Will people do it? In most cases, it depends on what they see us doing next.
SEE us doing. That’s the key.
How the less-engaged make up their minds about political matters, Anand Giridharadas observed (based on Anat’s work), is more akin to how they decide to buy pants: What’s everyone else wearing this year? What are normal people like me doing? Not in one-and-done big rallies but every day. Your resistance must be visible and persistent for that to work and give the less engaged permission to join the resistance movement. Calling your senator five days a week is fine, but which of your neighbors sees that?
Plus, if you want people to join your party, throw a better party. We’re out in the streets multiple times a week now. I bring dance music.
A friend pointed to this TikTok by someone going by @logicnliberty. She advocates a unified front by blue-state governors with trifectas. It’s not that they are not already unified, coordinating, and suing. They are. Govs. Gavin Newsom, JB Pritzker, Kathy Hochul are speaking out and holding press conferences. (State AGs too.) But not necessarily as a team. Are they leveraging their trifectas proactively to erect firewalls in their states against Trump’s gutting of the Constitution? They should.
(snip-TikTok video embedded on the page)
Would the press cover it if they did? We are already in the slow civil war Jeff Sharlet described. The blue and the gray meets the blue and the red. Run with it. The press loves controversy. Generate more, blue state governors.
Josh Marshall has been writing about how to leverage the separate sovereignty of the states against Trump. “Strategic depth,” he calls it, from military studies:
There are key areas where Democrats in Congress may have moments of power, the ability to slow a few things down. But to a great degree, the battle is already lost within the federal government until the next election. It’s only in the states where opponents of Donald Trump hold executive power outside the reach of and the hierarchies of the federal government. That’s where the whole game is. It is strategic depth not in extent or remoteness of territory but in the structure of government and the state. And states have vast amounts of power, far more than we tend to realize because we’ve never been in a position where the mundane daily activities of state and local government have become so critical — its taxing powers, its policing powers, the ways in which the federal government actually struggles to effectively extend its powers to the local level at scale without the active participation of local government.

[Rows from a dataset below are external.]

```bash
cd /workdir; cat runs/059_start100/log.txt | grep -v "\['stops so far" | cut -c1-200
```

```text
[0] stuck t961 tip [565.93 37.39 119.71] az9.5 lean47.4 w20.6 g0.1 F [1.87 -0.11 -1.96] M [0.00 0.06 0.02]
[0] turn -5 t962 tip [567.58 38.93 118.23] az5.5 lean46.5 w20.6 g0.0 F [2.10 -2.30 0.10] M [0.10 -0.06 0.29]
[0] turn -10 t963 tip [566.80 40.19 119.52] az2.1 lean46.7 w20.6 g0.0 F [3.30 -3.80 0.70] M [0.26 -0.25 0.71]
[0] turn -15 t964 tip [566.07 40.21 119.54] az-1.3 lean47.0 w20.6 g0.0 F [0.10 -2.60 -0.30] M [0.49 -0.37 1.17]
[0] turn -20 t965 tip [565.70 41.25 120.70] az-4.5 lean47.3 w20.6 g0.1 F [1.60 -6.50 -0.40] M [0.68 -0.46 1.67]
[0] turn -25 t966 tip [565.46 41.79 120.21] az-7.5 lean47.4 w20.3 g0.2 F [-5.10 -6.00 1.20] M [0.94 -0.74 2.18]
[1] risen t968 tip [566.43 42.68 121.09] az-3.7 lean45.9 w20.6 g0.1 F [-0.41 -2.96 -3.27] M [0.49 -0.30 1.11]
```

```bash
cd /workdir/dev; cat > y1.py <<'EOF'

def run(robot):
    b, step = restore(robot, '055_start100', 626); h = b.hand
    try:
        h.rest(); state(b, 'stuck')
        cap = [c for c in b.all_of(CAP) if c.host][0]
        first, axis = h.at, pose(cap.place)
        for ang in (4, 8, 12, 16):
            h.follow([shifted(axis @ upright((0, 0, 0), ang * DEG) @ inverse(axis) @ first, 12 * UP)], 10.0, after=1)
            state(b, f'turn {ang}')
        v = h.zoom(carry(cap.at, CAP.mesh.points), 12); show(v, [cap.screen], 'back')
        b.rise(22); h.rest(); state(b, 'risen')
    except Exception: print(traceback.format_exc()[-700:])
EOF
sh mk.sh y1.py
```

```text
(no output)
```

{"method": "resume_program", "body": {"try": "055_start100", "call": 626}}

Understanding the critical role of the sovereign powers of the states as a redoubt beyond the reach of Trump’s increasingly autocratic power is really the entire game right now, at least for the next 18 months and, in various measures, almost certainly through the beginning of 2029. People can march, advocate, campaign, donate to candidates, all the stuff. But in many ways the most important thing right now is both communicating to and demanding of state officials that they act on this latent power.
And those actions must be not only public, but in-your-face public. Their actions and yours.
Update: Read it. It’s where your neighbors are.
The human heart hangs on to hope until there’s no other choice. People will not fight back in the ways that will work, until they realize there is no other choice, until the only other choice is their own imprisonment or death, or that of someone they love. For many of us, that moment is already here. But for most of us, it’s not.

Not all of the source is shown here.